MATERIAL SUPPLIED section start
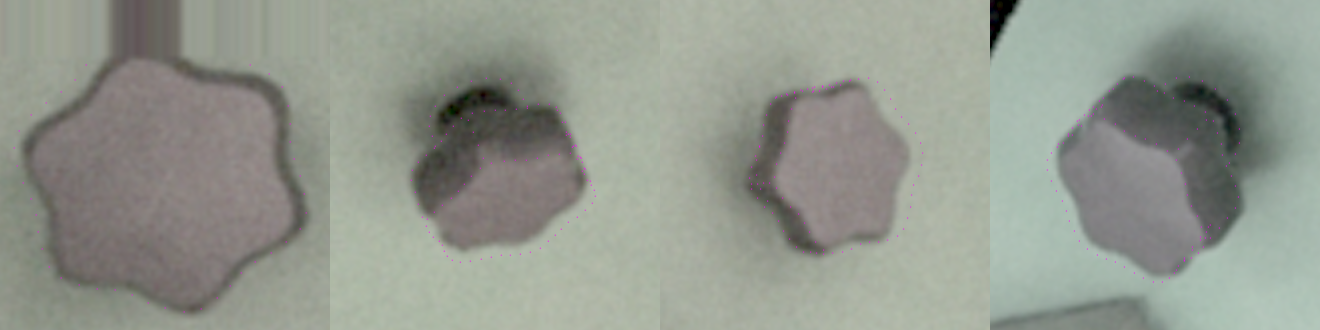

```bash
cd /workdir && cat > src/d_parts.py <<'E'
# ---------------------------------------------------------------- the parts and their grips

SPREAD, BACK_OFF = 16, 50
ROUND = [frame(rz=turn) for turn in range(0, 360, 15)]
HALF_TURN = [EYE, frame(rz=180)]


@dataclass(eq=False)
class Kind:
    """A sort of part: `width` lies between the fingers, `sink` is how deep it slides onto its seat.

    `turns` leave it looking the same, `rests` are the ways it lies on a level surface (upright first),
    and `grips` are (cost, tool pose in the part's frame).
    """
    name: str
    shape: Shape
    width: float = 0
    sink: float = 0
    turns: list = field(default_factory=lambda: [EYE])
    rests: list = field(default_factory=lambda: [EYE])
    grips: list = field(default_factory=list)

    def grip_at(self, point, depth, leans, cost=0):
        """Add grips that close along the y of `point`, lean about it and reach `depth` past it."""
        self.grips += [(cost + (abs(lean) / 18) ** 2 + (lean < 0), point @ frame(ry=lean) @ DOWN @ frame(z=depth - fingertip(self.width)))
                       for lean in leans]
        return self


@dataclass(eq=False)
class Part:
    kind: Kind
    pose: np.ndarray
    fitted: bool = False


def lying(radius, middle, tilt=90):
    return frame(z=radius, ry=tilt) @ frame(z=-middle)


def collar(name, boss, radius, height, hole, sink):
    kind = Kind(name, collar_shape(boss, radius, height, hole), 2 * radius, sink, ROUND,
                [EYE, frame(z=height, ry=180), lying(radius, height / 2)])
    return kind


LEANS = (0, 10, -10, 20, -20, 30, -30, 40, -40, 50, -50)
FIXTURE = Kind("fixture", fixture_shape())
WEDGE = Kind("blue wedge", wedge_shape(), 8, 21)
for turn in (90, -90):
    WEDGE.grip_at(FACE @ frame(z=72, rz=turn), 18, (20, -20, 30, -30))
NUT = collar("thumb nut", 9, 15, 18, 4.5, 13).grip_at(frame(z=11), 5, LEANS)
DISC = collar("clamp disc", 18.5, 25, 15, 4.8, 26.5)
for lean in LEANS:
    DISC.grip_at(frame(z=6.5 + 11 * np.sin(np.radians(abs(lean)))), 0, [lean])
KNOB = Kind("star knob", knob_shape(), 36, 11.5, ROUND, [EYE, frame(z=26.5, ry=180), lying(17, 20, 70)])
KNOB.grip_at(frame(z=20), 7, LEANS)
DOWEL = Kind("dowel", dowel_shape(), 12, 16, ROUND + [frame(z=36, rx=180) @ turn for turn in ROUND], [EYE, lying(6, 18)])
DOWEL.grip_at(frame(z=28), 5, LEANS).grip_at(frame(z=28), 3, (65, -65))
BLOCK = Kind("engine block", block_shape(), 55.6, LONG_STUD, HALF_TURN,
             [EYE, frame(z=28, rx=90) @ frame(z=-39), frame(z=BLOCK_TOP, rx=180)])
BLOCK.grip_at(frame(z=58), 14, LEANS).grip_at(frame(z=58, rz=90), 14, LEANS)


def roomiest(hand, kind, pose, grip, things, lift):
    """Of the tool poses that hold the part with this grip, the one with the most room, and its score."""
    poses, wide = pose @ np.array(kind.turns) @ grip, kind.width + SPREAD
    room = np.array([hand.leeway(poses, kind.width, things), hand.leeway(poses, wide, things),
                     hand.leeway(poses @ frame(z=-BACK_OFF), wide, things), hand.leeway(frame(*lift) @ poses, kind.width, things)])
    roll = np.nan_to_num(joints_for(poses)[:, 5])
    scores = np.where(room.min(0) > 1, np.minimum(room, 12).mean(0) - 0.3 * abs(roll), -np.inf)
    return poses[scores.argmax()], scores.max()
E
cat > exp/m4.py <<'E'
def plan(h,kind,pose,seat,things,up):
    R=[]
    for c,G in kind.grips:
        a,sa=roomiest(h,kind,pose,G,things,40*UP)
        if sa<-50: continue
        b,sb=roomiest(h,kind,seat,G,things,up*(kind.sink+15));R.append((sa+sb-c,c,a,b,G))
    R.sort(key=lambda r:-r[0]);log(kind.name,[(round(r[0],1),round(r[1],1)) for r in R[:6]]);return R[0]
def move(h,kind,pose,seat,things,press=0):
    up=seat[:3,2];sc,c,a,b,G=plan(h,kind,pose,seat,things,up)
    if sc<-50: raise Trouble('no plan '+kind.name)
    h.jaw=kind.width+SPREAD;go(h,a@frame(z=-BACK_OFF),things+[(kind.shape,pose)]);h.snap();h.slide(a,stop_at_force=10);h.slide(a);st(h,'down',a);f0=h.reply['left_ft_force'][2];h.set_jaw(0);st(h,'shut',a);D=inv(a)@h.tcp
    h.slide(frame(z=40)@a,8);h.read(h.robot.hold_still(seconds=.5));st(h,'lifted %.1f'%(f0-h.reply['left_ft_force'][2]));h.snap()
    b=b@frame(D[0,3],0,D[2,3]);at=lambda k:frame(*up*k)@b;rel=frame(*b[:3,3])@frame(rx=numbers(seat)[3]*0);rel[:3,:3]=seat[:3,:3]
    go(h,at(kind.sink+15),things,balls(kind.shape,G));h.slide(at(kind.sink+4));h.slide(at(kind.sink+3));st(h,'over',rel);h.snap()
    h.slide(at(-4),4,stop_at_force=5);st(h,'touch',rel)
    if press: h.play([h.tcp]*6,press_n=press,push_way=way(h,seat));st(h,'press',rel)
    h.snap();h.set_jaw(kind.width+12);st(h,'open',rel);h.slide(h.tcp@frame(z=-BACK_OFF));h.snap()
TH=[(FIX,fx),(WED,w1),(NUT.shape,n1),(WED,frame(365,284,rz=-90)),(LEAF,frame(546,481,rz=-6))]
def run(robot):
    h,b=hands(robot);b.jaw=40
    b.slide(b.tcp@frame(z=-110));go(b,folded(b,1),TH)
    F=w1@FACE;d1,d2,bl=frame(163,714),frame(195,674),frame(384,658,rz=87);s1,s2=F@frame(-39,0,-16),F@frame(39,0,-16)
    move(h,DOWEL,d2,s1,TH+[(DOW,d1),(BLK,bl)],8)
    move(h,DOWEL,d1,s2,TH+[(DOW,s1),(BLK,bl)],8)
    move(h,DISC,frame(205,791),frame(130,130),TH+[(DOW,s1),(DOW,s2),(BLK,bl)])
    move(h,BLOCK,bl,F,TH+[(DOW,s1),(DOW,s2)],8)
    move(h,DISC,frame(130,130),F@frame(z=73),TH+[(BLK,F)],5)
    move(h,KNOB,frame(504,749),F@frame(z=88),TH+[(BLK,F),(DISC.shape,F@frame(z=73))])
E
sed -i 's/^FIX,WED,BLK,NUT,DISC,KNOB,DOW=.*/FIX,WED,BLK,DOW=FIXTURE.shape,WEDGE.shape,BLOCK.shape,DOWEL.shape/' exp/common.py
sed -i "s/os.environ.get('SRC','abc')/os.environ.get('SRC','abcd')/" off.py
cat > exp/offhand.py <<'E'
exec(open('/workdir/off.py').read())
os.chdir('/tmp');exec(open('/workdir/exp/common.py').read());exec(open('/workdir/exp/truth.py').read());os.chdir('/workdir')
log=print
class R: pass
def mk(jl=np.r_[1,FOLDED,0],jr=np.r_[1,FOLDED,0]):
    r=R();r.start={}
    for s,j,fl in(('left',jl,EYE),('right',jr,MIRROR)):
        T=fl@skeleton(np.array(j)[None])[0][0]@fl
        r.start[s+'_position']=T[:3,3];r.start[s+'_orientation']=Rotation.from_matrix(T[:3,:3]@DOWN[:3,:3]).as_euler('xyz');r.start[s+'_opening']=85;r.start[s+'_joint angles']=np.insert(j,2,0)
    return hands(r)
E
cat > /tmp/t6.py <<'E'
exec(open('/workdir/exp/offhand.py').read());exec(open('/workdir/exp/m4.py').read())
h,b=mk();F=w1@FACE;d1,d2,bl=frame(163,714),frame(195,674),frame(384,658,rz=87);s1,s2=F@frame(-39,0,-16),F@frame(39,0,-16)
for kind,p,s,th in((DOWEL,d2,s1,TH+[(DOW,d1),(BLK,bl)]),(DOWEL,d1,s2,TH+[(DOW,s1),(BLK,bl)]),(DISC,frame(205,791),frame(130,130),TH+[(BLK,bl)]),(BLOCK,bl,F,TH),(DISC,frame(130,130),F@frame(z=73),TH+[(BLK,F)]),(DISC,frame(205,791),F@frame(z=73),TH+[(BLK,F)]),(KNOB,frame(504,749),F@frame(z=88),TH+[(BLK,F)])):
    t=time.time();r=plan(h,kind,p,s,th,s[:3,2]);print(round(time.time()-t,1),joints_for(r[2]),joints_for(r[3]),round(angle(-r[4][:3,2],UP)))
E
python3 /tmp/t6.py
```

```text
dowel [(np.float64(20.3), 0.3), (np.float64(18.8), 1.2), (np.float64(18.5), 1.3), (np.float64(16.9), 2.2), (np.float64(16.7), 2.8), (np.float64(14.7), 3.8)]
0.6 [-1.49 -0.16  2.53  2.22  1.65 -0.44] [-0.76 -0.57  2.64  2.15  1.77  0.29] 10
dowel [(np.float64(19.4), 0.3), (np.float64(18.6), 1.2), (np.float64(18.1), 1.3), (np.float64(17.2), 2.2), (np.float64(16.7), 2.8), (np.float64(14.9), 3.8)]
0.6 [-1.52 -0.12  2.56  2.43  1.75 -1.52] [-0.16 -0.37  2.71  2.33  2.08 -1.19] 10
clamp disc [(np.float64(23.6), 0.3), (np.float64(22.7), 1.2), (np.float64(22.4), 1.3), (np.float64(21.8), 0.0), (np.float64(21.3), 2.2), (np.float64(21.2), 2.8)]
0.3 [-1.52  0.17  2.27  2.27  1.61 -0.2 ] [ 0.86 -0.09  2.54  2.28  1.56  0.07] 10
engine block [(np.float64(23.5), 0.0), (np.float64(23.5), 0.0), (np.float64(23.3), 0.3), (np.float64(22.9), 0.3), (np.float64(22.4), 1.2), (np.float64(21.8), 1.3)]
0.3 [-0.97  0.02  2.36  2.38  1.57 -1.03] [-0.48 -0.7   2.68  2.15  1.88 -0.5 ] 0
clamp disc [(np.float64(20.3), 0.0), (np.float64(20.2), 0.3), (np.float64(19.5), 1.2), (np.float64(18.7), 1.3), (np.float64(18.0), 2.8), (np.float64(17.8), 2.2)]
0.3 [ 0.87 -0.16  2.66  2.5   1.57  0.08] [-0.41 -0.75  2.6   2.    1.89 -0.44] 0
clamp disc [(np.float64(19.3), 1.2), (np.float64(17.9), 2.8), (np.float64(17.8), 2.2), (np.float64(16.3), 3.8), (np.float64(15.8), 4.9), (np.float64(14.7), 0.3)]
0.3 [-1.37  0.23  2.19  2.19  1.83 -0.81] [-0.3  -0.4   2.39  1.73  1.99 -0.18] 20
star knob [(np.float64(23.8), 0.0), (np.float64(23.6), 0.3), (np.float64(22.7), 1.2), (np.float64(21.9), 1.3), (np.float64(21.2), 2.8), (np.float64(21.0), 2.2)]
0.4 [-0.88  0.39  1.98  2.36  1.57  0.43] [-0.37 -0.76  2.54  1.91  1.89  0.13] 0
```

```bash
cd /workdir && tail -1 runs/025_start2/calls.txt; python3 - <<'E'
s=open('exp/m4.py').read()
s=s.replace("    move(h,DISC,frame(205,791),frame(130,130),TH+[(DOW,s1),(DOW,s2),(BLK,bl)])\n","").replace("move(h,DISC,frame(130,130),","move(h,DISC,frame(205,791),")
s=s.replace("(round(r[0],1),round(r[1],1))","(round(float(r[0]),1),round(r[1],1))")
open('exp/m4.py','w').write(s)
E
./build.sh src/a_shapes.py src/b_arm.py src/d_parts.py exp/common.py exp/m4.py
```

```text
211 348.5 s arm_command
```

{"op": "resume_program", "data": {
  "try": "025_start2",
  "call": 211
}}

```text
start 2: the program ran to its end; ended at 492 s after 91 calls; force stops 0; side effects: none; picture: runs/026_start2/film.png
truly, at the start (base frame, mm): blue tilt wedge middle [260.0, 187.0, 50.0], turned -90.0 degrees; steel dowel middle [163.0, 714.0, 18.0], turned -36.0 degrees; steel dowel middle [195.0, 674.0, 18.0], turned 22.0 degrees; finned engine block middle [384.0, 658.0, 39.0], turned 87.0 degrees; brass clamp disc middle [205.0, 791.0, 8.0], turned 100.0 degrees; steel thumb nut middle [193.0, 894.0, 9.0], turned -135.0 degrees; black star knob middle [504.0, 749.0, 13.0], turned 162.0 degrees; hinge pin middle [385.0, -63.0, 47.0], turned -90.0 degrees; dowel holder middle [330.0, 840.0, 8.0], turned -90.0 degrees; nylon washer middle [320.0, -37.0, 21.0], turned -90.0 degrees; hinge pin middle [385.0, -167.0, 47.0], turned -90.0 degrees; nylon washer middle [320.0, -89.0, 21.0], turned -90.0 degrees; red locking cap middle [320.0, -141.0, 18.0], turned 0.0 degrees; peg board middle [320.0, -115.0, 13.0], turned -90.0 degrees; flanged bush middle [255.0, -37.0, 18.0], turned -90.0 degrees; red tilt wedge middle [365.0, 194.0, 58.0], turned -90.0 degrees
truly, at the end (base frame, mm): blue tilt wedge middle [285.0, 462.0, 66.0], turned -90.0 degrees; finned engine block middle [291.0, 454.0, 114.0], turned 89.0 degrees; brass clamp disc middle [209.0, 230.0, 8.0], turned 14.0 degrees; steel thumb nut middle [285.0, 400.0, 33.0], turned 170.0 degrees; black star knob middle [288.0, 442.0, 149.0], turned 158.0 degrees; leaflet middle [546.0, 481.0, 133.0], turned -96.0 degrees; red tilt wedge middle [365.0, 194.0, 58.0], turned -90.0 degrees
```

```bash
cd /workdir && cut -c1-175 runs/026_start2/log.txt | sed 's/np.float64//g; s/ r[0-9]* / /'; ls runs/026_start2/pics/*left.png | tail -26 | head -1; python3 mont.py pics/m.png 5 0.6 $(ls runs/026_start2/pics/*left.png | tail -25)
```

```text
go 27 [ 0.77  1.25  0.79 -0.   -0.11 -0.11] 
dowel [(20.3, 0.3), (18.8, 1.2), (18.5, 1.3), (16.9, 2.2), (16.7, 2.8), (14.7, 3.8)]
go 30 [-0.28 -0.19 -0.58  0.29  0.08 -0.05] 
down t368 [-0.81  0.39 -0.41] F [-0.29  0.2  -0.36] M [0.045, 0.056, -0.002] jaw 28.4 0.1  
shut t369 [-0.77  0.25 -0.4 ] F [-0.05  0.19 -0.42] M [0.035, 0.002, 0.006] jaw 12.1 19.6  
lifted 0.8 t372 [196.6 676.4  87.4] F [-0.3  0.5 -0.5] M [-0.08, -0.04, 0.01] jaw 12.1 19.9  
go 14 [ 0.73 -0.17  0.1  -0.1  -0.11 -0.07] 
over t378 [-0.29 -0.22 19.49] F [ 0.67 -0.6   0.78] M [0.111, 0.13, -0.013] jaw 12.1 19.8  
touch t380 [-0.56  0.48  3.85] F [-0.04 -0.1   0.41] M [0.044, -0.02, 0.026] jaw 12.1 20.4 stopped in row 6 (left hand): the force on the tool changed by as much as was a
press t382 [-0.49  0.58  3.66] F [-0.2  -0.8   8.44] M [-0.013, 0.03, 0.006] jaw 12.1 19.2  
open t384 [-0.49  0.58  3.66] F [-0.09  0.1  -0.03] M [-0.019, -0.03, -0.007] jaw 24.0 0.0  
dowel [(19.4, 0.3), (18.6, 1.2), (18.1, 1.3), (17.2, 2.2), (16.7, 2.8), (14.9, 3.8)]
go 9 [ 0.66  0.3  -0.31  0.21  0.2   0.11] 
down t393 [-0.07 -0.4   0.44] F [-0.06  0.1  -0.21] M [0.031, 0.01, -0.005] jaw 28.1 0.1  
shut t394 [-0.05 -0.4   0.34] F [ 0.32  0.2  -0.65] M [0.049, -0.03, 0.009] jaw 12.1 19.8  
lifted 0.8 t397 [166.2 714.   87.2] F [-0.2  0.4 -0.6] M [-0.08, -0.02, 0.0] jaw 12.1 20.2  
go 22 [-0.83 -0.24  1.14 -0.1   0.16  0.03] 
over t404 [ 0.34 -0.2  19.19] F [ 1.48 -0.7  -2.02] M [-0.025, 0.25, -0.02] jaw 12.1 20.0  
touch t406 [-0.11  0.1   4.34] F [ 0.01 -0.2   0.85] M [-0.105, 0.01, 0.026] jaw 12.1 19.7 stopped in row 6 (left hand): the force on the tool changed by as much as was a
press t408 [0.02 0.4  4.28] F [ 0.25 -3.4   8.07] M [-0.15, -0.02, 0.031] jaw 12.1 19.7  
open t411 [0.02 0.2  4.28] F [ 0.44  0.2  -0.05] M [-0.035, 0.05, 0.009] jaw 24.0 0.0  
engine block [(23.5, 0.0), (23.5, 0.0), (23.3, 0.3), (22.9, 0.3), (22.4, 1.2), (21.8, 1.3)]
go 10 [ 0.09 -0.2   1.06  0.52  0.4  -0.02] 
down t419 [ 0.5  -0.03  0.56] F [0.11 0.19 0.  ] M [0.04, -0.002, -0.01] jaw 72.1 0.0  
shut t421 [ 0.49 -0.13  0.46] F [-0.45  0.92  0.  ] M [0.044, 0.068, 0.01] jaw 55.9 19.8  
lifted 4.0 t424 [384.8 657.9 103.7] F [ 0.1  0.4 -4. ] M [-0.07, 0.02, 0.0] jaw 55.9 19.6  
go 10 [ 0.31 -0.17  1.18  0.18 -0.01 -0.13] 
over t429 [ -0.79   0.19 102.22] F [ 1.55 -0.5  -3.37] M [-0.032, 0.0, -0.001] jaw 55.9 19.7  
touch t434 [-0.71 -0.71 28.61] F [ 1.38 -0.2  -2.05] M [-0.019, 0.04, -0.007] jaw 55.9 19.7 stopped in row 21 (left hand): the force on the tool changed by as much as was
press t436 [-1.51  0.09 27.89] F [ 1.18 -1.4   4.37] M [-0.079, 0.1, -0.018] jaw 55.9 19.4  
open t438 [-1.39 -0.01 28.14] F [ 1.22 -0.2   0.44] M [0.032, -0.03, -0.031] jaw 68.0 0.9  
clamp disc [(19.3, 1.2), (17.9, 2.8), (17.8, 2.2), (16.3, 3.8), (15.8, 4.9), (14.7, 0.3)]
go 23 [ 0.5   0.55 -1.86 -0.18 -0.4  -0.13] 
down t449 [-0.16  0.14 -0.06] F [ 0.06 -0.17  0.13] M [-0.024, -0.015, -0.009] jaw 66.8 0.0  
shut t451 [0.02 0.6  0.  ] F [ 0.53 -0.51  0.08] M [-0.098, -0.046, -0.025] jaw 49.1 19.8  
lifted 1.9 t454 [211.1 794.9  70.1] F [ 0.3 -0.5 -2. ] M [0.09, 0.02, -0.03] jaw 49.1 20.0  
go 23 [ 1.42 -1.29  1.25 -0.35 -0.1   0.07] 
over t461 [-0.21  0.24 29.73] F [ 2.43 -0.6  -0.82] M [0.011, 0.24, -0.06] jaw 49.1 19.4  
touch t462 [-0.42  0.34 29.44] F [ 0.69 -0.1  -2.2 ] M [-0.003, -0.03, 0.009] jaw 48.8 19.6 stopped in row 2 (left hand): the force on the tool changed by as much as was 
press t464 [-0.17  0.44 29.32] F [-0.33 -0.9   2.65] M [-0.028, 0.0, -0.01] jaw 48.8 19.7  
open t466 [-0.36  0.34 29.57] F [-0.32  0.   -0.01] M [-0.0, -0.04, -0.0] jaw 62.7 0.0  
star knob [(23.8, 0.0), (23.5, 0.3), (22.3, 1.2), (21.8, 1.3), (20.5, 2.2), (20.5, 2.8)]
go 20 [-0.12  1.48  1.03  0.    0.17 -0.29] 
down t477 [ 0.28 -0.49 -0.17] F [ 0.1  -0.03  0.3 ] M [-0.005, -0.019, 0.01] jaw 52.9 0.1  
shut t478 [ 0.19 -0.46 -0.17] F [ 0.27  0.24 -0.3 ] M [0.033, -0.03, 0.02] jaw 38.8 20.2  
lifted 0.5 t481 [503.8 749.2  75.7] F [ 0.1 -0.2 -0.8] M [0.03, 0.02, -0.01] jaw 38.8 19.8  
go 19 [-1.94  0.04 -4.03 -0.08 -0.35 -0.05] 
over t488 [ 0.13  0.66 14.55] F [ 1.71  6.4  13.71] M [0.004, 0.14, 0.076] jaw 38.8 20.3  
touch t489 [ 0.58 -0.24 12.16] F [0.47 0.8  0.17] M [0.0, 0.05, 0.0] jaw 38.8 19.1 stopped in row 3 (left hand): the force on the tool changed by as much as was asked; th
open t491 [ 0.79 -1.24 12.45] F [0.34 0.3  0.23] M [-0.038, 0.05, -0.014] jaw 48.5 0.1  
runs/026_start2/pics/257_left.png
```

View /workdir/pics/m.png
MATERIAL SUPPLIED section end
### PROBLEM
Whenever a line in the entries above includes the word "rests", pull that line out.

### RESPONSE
    `turns` leave it looking the same, `rests` are the ways it lies on a level surface (upright first),
    rests: list = field(default_factory=lambda: [EYE])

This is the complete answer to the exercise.